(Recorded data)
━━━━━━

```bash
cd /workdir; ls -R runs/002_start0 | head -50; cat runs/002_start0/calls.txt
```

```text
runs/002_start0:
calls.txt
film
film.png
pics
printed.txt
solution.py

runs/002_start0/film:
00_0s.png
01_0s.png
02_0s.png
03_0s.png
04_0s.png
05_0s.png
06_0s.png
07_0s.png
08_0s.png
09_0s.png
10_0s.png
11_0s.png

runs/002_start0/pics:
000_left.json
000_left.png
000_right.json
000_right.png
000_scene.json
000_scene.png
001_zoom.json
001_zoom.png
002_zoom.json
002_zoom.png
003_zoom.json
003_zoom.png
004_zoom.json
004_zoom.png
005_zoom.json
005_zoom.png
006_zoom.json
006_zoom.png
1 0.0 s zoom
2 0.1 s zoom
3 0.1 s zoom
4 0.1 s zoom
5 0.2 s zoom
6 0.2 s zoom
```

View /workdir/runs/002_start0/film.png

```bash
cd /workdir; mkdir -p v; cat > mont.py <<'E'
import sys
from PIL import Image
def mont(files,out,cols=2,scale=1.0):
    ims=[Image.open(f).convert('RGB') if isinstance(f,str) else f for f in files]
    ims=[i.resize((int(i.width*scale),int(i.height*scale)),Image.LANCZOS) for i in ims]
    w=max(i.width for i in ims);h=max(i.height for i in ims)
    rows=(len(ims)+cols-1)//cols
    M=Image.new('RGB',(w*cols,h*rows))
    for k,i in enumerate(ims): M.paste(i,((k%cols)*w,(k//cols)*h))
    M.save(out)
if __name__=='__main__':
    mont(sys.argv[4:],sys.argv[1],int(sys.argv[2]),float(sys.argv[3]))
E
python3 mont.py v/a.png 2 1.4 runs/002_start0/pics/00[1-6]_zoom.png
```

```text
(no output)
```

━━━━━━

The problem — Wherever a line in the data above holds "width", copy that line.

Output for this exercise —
    ims=[i.resize((int(i.width*scale),int(i.height*scale)),Image.LANCZOS) for i in ims]
    w=max(i.width for i in ims);h=max(i.height for i in ims)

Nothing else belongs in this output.